Buck is caught in a time loop where he relives the same day over and over again. No matter what he tries to change, he always ends up thinking about one person.

 

Day 8 of my "24 Days till Buddiemas" where I try to write a different buddie fanfic everyday until Christmas! Enjoy!

Notes:

(See the end of the work for notes.)

Work Text:

***

 

Evan Buckley was no stranger to chaos. That didn’t mean he enjoyed waking up to it.

 

His morning began like thousands before it: alarm blaring, sunlight slicing through blinds, a pair of jeans he swore he didn’t leave on the floor, and the vague ache of too little sleep from a late-night movie he didn’t remember finishing.

 

He stumbled to the kitchen, poured cereal, and noticed nothing unusual—at least not until his phone buzzed with a text from Maddie.

 

Maddie: Morning!
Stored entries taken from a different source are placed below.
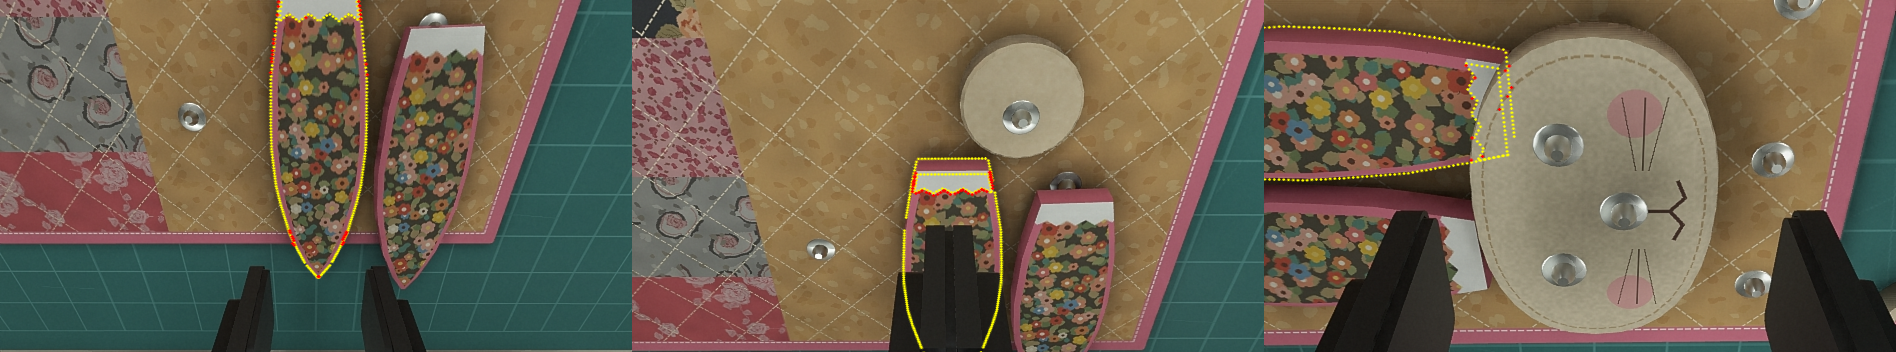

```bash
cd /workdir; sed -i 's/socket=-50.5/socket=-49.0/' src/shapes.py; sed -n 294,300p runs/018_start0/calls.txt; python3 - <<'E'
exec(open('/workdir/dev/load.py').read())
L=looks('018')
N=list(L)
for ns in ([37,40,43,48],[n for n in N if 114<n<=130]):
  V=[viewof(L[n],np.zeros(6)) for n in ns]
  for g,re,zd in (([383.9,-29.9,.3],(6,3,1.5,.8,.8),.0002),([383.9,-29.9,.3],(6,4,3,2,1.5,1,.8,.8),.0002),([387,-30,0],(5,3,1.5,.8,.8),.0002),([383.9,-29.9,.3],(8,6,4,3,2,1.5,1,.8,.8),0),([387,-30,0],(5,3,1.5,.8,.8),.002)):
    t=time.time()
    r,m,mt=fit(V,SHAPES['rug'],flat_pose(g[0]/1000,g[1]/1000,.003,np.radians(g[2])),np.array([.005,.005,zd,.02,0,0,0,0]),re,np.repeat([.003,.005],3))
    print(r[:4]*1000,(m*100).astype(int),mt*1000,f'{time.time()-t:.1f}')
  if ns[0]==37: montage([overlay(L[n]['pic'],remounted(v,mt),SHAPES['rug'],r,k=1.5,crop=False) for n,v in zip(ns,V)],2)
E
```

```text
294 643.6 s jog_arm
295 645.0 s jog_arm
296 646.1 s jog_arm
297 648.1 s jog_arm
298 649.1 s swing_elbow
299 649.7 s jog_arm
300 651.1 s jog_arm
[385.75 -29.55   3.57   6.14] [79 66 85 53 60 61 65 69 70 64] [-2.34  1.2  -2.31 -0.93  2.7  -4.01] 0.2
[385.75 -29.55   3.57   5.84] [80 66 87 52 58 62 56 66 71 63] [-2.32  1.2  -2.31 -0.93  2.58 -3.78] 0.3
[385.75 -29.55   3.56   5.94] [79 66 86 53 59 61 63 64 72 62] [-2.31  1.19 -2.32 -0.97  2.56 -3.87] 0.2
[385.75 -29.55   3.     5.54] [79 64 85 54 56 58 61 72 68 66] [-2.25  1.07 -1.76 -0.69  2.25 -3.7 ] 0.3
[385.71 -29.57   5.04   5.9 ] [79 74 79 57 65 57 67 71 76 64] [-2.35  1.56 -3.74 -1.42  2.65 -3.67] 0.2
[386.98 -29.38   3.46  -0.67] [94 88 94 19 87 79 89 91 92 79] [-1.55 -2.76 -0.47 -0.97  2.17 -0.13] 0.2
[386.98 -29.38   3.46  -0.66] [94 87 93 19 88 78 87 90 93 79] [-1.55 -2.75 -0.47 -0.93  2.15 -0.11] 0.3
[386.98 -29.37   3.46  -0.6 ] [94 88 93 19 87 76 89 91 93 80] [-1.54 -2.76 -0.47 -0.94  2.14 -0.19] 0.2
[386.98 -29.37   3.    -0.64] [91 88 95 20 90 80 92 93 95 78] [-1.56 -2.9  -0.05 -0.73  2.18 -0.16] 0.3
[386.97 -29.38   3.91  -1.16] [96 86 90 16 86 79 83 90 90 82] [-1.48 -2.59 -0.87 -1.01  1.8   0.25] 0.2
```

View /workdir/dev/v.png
Don’t forget Mom’s birthday is in two weeks.

 

Buck frowned.

 

He could’ve sworn she’d texted that yesterday. He must’ve misremembered. He shrugged it off. He was good at shrugging.

 

At the firehouse, the team gathered around the kitchen island. Chim burned toast. Hen yelled at him. Eddie walked in wearing the hoodie Buck liked on him—the navy one with the faint grease stain near the hem.

 

“Morning,” Eddie said with that easy, warm smile that hit Buck somewhere in the chest. Before Buck could answer, the dispatch alarm cut through the station.

 

“Traffic collision, 110 freeway, multiple vehicles.”

 

Routine. Basic. A headache, but manageable.

 

They geared up fast. Eddie slung into his turnout. Buck followed, mentally prepping for worst-case scenarios.

 

They arrived on scene to find two cars and an overturned sedan. Minor smoke. A trapped driver.

 

“Buck, with me!” Eddie called out.

 

And Buck followed—of course he followed.

 

The rest went smoothly. They cut the seatbelt, stabilized the victim, assisted PD in clearing the shoulder. Buck worked beside Eddie, focused, steady.

 

Back at the station, he joked with Chim. Ate lunch. Showered. Went home. Fell asleep.

 

Everything was normal.

 

Until it wasn’t.

 

***

 

Buck woke up and instantly felt wrong.

 

The angle of sunlight. The cereal box he was sure he put away. The same exact text from Maddie. He blinked at his phone.

 

Maddie: Morning! Don’t forget Mom’s birthday is in two weeks.

 

Buck frowned. Hard.

 

At the station, breakfast played out exactly the same—Hen’s snark, Chim’s burnt toast, the joke about Bobby’s “dad energy.”

 

But when Eddie walked in wearing the same hoodie and gave the same exact smile, Buck’s stomach twisted.

 

The dispatch alarm blared.Same wording. Same call.

 

“Traffic collision, 110 freeway, multiple vehicles.”

 

Buck froze. Eddie nudged him. 

 

“You coming?”

 

The call played out step-for-step, like a pre-loaded video. Like déjà vu with a script. Eddie said the same words. The victim cried the same way. A crow flew overhead at the exact same second. Buck swallowed bile.

 

By the time he fell asleep that night, he was desperate for the loop to break.

 

It didn’t.

 

***

 

Buck started the morning already sweating.

 

He arrived at the firehouse early. Too early. He sat at the counter, staring into a bowl of cereal like maybe the grains spelled out his doom. Hen walked in first. 

 

“Blink if you’re having an existential crisis.”

 

Buck blinked three times. Hen paused. 

 

“…Should I call someone?”

 

Buck shook his head quickly. 

 

“No—no. I just… slept weird.”

 

Eddie walked in next, concern already etched between his brows. He always noticed Buck’s bad mornings.

 

“You alright?” Eddie asked quietly, voice low so no one else would hear. Buck tried to lie. Failed.

 

“I don’t know.”

 

Eddie’s eyes softened with worry—a look Buck was starting to crave more than he should. But before anything more could happen, the dispatch alarm cut in again, like fate slamming down its fist.

 

“Traffic collision, 110 freeway—”

 

Buck nearly screamed.

 

***

 

Buck tried to break the pattern. He changed his breakfast. He took a different route to the station. He purposely left later. He swapped chores with Chim. Hell, he even wore mismatched socks hoping chaos would throw the universe off. 

 

Nothing mattered. The loop stayed tight around him, like walls inching closer.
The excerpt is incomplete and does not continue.